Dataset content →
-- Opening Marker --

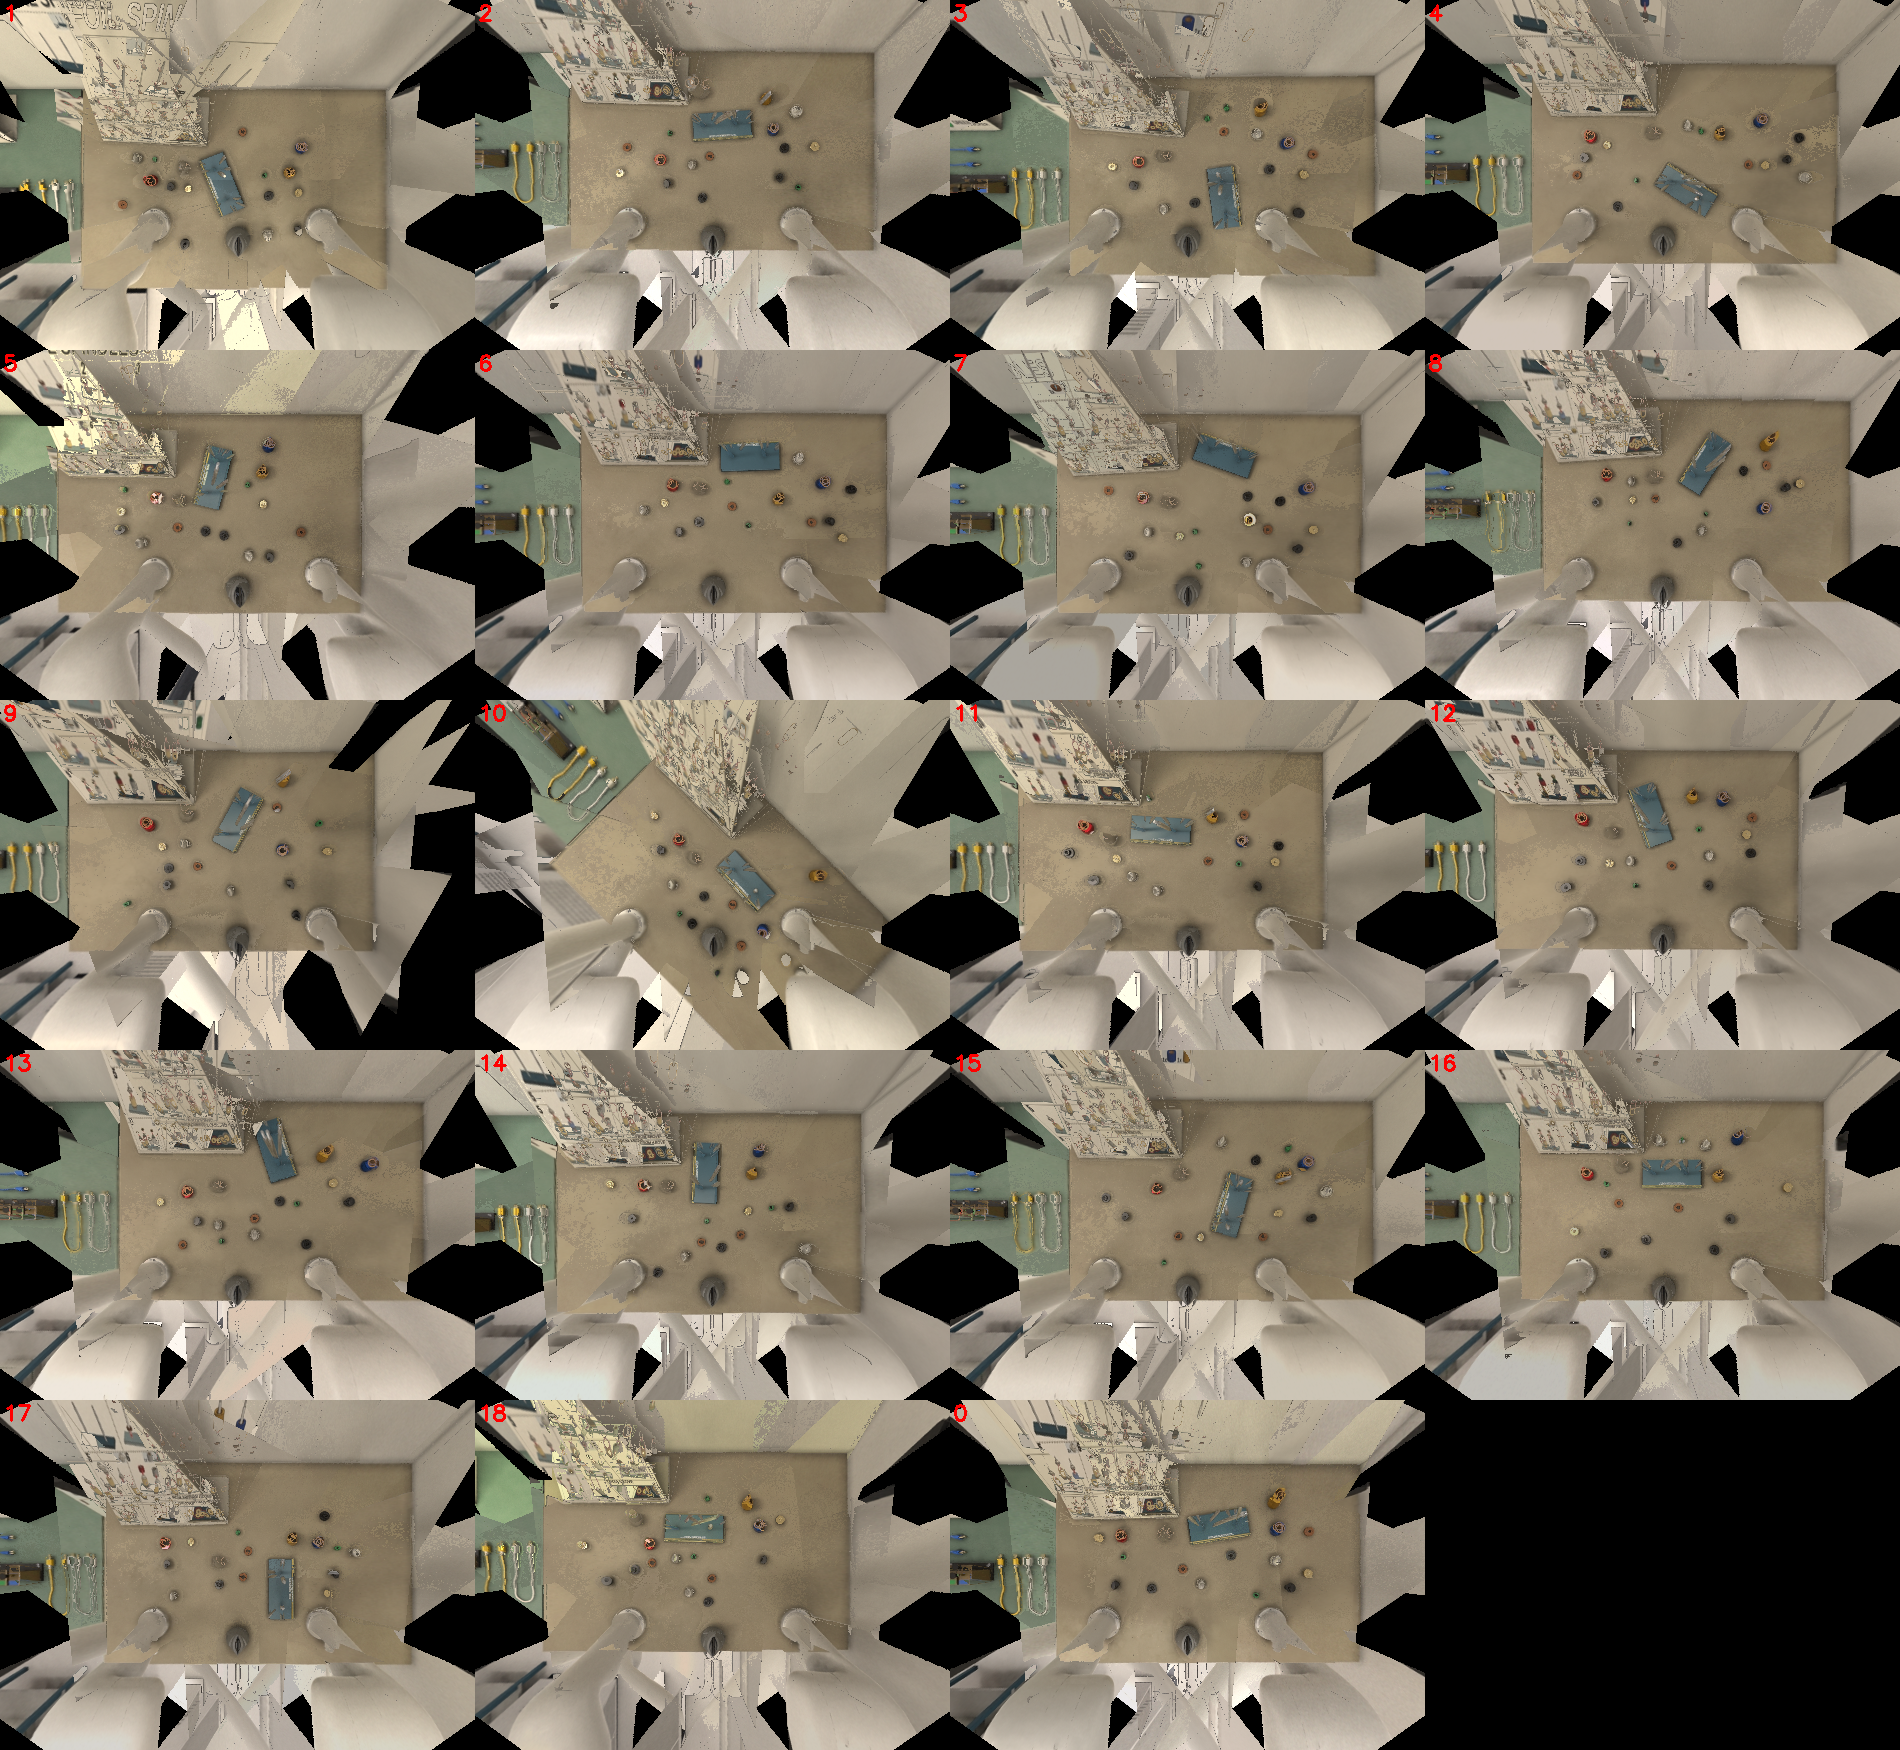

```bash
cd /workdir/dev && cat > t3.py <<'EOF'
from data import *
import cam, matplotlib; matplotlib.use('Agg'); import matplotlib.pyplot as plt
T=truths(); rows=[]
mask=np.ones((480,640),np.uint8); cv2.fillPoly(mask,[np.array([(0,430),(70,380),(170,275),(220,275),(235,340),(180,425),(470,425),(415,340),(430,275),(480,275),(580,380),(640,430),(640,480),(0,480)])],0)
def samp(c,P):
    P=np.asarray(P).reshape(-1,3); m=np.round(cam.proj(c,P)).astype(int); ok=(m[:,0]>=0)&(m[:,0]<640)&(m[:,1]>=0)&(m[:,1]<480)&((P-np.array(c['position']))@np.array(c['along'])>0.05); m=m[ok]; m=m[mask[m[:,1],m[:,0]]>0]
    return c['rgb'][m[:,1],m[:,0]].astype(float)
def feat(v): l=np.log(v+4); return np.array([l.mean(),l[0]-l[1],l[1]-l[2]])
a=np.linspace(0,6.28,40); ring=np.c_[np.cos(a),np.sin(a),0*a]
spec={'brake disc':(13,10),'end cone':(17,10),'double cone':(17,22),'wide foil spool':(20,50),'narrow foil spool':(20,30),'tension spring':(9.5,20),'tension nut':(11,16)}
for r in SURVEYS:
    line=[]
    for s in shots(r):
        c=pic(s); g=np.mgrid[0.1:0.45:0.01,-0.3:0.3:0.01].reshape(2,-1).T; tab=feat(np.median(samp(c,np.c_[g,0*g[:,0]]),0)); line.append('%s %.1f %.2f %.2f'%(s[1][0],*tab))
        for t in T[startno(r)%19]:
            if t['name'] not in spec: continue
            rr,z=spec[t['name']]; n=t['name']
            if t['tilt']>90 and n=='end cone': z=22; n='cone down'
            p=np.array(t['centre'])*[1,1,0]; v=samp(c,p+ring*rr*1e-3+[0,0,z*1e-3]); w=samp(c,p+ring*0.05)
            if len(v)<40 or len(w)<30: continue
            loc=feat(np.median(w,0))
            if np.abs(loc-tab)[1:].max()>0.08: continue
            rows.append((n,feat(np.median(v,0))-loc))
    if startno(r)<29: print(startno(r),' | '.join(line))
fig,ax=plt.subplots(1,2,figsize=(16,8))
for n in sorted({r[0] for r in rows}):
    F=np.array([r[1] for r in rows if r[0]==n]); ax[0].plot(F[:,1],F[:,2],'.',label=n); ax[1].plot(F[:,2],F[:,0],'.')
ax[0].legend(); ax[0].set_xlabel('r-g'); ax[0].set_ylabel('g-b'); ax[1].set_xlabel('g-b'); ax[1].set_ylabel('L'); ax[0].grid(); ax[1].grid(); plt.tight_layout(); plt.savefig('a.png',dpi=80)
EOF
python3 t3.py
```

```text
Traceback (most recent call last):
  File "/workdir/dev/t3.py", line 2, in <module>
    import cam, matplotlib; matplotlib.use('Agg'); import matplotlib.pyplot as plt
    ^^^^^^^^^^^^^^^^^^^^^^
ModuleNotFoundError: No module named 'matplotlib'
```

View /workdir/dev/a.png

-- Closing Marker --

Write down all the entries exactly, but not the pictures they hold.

```bash
cd /workdir/dev && cat > t3.py <<'EOF'
from data import *
import cam, matplotlib; matplotlib.use('Agg'); import matplotlib.pyplot as plt
T=truths(); rows=[]
mask=np.ones((480,640),np.uint8); cv2.fillPoly(mask,[np.array([(0,430),(70,380),(170,275),(220,275),(235,340),(180,425),(470,425),(415,340),(430,275),(480,275),(580,380),(640,430),(640,480),(0,480)])],0)
def samp(c,P):
    P=np.asarray(P).reshape(-1,3); m=np.round(cam.proj(c,P)).astype(int); ok=(m[:,0]>=0)&(m[:,0]<640)&(m[:,1]>=0)&(m[:,1]<480)&((P-np.array(c['position']))@np.array(c['along'])>0.05); m=m[ok]; m=m[mask[m[:,1],m[:,0]]>0]
    return c['rgb'][m[:,1],m[:,0]].astype(float)
def feat(v): l=np.log(v+4); return np.array([l.mean(),l[0]-l[1],l[1]-l[2]])
a=np.linspace(0,6.28,40); ring=np.c_[np.cos(a),np.sin(a),0*a]
spec={'brake disc':(13,10),'end cone':(17,10),'double cone':(17,22),'wide foil spool':(20,50),'narrow foil spool':(20,30),'tension spring':(9.5,20),'tension nut':(11,16)}
for r in SURVEYS:
    line=[]
    for s in shots(r):
        c=pic(s); g=np.mgrid[0.1:0.45:0.01,-0.3:0.3:0.01].reshape(2,-1).T; tab=feat(np.median(samp(c,np.c_[g,0*g[:,0]]),0)); line.append('%s %.1f %.2f %.2f'%(s[1][0],*tab))
        for t in T[startno(r)%19]:
            if t['name'] not in spec: continue
            rr,z=spec[t['name']]; n=t['name']
            if t['tilt']>90 and n=='end cone': z=22; n='cone down'
            p=np.array(t['centre'])*[1,1,0]; v=samp(c,p+ring*rr*1e-3+[0,0,z*1e-3]); w=samp(c,p+ring*0.05)
            if len(v)<40 or len(w)<30: continue
            loc=feat(np.median(w,0))
            if np.abs(loc-tab)[1:].max()>0.08: continue
            rows.append((n,feat(np.median(v,0))-loc))
    if startno(r)<29: print(startno(r),' | '.join(line))
fig,ax=plt.subplots(1,2,figsize=(16,8))
for n in sorted({r[0] for r in rows}):
    F=np.array([r[1] for r in rows if r[0]==n]); ax[0].plot(F[:,1],F[:,2],'.',label=n); ax[1].plot(F[:,2],F[:,0],'.')
ax[0].legend(); ax[0].set_xlabel('r-g'); ax[0].set_ylabel('g-b'); ax[1].set_xlabel('g-b'); ax[1].set_ylabel('L'); ax[0].grid(); ax[1].grid(); plt.tight_layout(); plt.savefig('a.png',dpi=80)
EOF
python3 t3.py
```

```text
Traceback (most recent call last):
  File "/workdir/dev/t3.py", line 2, in <module>
    import cam, matplotlib; matplotlib.use('Agg'); import matplotlib.pyplot as plt
    ^^^^^^^^^^^^^^^^^^^^^^
ModuleNotFoundError: No module named 'matplotlib'
```

View /workdir/dev/a.png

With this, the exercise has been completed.